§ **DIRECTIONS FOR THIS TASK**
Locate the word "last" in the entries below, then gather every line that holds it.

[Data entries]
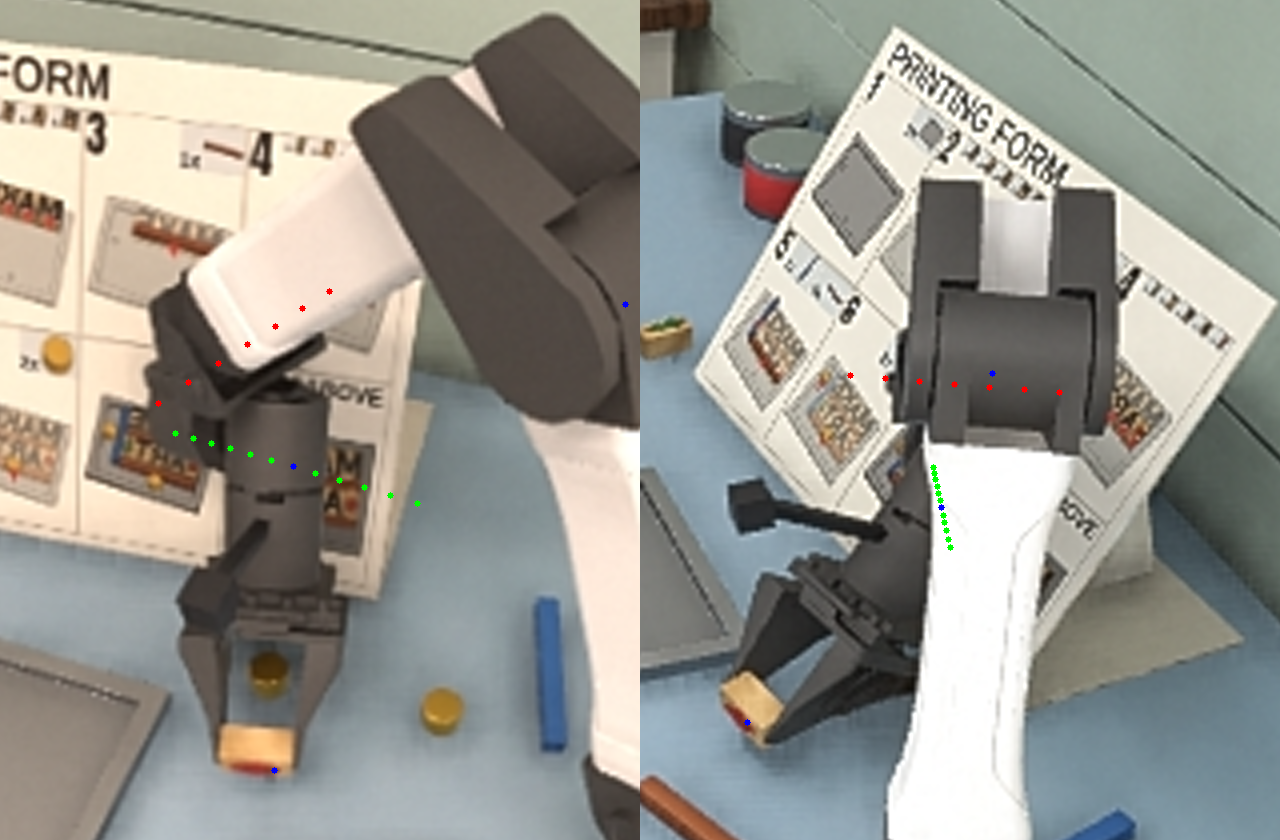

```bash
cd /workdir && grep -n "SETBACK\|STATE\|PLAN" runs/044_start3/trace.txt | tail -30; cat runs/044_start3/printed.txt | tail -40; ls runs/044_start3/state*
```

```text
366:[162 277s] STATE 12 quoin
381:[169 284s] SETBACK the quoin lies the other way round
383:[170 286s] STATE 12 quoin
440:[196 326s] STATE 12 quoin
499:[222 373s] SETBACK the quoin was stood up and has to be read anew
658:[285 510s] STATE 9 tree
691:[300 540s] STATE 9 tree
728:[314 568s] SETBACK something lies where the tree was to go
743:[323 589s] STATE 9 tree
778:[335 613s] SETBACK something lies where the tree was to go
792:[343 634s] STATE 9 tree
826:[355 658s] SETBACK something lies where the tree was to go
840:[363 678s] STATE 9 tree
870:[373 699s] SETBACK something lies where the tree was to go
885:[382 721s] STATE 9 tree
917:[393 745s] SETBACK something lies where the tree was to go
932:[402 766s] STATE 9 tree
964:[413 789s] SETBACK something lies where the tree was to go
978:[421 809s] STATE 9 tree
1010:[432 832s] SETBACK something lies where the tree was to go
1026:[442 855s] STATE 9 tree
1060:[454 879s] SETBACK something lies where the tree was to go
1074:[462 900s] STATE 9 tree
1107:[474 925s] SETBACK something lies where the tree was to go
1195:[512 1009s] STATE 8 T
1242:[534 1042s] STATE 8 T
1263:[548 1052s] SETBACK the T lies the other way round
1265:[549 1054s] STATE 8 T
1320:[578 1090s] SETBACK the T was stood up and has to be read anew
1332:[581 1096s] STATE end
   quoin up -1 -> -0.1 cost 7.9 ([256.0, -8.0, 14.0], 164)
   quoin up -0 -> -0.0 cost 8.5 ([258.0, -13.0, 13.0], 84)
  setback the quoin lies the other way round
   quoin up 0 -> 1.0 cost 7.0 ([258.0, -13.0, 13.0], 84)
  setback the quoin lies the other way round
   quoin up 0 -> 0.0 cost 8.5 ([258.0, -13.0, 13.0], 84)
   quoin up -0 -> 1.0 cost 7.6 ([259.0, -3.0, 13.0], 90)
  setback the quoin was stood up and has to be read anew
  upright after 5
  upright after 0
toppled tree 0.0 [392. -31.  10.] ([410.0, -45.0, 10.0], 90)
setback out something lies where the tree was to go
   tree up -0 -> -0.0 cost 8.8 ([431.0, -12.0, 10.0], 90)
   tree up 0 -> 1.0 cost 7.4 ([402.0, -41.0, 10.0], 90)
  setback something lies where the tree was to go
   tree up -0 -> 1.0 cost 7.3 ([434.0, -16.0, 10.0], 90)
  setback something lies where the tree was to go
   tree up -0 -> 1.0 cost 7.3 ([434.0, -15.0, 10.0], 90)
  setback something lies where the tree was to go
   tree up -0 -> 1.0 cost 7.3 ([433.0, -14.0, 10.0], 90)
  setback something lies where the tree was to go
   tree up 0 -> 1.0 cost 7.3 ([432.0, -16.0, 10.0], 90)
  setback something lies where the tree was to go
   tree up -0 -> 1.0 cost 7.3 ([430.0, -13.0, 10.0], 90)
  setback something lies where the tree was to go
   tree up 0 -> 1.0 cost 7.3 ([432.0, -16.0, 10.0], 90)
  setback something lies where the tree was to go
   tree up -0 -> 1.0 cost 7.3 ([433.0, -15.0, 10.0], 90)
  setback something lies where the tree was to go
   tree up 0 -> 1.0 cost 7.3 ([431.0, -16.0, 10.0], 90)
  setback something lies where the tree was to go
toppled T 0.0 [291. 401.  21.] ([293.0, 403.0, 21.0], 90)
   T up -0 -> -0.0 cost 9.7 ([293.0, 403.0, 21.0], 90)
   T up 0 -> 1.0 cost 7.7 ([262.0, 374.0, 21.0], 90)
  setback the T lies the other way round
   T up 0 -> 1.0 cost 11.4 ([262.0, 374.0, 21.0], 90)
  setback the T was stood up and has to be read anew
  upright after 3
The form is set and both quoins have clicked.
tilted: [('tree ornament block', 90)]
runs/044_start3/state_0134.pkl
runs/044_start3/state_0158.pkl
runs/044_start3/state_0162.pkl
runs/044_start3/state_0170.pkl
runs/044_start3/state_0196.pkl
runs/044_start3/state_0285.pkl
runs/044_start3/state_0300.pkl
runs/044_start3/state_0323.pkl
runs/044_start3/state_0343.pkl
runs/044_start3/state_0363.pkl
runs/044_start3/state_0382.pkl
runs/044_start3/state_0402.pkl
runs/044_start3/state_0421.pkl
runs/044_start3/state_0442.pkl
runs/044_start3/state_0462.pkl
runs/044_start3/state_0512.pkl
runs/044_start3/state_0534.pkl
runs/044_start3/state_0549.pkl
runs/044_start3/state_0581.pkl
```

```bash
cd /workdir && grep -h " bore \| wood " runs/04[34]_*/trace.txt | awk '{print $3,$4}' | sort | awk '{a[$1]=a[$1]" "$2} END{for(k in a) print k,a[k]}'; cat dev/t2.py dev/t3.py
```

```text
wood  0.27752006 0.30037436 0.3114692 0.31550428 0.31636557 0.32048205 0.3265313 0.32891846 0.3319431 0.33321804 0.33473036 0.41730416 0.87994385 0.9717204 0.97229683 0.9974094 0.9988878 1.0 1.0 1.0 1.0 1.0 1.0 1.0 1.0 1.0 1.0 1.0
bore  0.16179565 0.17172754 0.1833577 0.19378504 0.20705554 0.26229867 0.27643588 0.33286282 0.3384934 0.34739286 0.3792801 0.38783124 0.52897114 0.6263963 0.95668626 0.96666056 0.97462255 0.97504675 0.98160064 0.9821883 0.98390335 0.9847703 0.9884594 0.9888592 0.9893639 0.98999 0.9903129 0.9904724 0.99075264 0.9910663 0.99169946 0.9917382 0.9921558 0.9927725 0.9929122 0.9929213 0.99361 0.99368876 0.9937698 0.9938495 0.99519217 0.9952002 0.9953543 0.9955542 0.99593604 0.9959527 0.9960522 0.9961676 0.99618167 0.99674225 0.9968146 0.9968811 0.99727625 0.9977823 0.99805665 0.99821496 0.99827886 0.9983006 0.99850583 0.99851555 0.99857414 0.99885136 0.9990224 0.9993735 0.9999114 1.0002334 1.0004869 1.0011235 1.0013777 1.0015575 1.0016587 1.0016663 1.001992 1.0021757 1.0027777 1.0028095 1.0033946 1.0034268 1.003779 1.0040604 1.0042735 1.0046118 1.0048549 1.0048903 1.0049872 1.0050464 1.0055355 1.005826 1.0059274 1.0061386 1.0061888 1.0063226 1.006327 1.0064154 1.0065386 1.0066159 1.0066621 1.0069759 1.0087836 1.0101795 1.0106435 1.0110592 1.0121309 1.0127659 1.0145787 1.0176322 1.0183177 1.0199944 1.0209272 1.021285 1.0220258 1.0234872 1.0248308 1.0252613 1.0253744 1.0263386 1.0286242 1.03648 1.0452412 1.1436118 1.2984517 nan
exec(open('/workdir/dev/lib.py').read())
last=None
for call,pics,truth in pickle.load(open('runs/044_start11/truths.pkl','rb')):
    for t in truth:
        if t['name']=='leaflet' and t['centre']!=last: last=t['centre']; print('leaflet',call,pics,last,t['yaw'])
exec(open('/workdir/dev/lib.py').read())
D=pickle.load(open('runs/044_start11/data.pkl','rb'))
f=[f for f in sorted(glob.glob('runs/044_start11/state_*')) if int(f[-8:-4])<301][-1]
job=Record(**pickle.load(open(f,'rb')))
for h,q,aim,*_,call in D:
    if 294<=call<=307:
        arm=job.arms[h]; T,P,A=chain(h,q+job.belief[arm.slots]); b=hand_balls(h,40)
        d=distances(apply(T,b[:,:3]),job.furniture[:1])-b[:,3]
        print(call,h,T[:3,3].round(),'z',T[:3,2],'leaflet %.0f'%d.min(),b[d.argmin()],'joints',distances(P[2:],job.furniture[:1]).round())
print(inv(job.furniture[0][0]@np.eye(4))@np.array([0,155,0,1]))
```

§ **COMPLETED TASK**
last=None
        if t['name']=='leaflet' and t['centre']!=last: last=t['centre']; print('leaflet',call,pics,last,t['yaw'])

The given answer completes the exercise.